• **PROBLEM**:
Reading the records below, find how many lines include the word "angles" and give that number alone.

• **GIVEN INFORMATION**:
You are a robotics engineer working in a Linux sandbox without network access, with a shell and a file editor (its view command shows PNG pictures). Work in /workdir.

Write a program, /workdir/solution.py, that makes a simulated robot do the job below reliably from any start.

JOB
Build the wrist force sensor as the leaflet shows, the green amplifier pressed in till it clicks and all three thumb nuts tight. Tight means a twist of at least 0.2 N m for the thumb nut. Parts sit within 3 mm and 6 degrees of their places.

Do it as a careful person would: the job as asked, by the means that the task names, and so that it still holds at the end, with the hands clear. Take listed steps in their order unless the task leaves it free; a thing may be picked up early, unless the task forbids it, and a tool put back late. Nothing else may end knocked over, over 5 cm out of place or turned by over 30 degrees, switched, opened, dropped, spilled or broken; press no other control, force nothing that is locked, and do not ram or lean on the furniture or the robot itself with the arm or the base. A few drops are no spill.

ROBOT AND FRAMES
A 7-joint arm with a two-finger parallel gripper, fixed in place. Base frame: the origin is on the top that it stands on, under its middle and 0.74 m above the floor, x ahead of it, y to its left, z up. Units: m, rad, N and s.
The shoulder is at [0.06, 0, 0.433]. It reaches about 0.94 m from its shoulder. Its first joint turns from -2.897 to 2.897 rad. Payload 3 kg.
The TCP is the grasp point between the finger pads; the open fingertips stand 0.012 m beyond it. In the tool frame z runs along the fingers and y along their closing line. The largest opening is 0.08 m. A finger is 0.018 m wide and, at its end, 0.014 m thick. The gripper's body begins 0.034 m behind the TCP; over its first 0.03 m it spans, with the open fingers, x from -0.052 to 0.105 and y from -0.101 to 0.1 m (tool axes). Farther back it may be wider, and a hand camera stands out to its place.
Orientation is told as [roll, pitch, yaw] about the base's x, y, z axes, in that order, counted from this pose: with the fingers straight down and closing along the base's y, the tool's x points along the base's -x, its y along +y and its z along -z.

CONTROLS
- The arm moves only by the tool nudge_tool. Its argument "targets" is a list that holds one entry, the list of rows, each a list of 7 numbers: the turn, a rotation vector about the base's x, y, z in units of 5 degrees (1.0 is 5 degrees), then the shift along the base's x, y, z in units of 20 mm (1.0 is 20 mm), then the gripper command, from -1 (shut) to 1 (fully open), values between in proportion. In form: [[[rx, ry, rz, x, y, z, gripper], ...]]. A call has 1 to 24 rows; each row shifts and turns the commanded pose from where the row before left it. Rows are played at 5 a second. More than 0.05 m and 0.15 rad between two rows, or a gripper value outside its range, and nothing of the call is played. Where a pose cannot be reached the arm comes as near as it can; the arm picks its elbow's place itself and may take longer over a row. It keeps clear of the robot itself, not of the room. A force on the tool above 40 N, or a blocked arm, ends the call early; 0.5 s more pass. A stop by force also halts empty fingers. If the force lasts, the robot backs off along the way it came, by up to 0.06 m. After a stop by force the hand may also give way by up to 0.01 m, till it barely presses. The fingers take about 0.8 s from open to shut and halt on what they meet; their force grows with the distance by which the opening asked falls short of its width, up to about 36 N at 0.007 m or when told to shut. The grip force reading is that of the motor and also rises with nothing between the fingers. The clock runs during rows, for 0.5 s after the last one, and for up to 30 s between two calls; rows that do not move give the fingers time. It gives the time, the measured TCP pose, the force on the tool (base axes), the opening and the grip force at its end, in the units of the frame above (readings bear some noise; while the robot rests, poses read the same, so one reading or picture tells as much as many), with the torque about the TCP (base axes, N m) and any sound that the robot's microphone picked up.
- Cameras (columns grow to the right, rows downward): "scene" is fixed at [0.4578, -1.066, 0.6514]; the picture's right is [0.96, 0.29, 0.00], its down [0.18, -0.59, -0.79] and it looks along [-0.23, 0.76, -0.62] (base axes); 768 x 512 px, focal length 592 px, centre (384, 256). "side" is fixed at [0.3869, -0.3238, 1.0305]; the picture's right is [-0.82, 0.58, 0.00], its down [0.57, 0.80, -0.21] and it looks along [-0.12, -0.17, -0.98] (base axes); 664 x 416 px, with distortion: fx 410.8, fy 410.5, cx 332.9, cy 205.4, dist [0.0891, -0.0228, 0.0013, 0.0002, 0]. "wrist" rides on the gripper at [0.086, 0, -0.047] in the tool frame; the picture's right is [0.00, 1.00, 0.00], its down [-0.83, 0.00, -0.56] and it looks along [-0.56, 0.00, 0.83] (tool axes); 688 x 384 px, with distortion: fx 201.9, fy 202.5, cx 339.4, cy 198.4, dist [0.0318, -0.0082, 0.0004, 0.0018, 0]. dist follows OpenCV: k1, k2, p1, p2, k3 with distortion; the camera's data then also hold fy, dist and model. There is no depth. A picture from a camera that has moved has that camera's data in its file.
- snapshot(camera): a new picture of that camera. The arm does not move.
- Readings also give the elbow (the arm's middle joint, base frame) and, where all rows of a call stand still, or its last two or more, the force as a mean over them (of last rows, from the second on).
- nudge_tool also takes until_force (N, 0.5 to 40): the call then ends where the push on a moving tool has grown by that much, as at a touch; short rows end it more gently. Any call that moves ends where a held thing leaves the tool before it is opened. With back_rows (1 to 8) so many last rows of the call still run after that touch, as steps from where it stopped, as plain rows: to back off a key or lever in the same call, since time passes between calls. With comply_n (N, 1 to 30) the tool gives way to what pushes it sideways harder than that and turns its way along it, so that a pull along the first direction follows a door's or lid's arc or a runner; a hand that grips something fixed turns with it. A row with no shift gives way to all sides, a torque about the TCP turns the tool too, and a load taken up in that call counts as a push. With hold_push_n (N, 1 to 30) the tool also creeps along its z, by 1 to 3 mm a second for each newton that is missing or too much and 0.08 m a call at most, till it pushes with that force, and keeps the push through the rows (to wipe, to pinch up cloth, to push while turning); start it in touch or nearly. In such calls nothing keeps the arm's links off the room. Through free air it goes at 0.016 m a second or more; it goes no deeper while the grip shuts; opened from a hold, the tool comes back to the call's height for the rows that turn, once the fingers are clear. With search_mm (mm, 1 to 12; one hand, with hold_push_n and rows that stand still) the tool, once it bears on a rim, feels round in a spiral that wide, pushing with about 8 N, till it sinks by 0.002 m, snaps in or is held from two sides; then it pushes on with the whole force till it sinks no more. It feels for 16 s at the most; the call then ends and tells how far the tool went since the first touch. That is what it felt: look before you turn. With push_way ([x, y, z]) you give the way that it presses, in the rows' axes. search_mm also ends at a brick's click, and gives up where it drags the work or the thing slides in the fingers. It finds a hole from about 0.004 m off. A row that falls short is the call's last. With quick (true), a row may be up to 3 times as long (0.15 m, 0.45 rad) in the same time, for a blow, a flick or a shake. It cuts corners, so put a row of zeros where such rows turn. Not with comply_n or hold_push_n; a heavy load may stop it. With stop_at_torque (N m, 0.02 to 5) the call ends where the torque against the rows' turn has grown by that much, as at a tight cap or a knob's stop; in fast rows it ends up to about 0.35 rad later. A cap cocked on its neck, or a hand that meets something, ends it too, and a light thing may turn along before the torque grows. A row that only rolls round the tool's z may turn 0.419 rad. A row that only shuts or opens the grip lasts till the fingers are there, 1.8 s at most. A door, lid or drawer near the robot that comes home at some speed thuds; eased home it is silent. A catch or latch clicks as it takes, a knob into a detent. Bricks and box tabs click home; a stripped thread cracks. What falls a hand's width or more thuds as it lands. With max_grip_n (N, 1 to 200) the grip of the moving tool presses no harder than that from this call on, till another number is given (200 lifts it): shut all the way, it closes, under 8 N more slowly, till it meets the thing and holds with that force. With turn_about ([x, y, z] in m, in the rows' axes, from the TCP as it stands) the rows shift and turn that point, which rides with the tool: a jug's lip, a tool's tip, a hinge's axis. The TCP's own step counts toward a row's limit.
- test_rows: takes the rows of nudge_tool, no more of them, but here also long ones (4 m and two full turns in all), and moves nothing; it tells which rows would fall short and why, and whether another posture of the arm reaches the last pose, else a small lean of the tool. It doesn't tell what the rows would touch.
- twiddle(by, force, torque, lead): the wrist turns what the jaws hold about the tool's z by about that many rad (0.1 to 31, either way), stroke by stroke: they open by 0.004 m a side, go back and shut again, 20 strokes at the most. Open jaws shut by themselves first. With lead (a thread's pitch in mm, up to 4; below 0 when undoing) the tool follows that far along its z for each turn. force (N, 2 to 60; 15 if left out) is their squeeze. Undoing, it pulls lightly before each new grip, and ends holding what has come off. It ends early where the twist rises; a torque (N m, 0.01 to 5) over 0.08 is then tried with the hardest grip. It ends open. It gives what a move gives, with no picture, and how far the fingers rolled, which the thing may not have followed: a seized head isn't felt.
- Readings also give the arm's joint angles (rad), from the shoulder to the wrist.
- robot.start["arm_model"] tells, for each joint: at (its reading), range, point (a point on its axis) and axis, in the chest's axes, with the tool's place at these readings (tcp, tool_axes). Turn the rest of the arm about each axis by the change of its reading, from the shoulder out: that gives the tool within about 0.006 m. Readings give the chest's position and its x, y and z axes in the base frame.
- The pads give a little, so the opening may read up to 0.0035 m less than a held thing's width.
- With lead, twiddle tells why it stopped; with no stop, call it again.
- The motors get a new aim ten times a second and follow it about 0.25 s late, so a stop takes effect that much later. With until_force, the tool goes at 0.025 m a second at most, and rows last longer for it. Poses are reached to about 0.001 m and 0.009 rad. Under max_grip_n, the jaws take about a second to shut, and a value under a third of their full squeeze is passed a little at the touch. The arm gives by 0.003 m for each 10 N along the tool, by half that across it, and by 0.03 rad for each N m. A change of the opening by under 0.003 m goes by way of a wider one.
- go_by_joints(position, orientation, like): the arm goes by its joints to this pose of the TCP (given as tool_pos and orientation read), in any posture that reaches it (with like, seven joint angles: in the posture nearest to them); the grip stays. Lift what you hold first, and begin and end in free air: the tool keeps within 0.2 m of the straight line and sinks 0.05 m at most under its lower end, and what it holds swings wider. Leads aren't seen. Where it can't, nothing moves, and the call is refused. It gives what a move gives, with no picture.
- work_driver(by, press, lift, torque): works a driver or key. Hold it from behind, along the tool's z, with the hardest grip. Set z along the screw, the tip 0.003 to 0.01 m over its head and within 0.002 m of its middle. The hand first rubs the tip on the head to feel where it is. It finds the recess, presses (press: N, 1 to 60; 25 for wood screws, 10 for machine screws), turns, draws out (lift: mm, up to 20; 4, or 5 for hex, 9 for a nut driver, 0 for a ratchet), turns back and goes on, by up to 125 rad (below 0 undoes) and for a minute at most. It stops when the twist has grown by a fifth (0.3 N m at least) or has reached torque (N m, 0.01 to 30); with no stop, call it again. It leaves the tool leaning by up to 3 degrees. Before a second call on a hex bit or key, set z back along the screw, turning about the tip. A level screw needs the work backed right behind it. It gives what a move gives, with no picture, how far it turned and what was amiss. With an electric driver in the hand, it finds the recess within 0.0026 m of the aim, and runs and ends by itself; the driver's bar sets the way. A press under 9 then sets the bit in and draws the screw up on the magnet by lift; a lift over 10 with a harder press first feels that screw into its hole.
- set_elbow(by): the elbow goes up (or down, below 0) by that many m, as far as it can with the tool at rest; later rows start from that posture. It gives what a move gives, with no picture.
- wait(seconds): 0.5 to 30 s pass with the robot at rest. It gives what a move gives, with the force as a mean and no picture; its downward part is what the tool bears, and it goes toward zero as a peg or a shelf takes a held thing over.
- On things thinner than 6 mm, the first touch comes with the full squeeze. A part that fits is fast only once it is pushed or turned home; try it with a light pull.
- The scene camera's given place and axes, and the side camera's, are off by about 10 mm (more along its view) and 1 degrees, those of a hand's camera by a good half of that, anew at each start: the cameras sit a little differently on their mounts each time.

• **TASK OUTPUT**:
2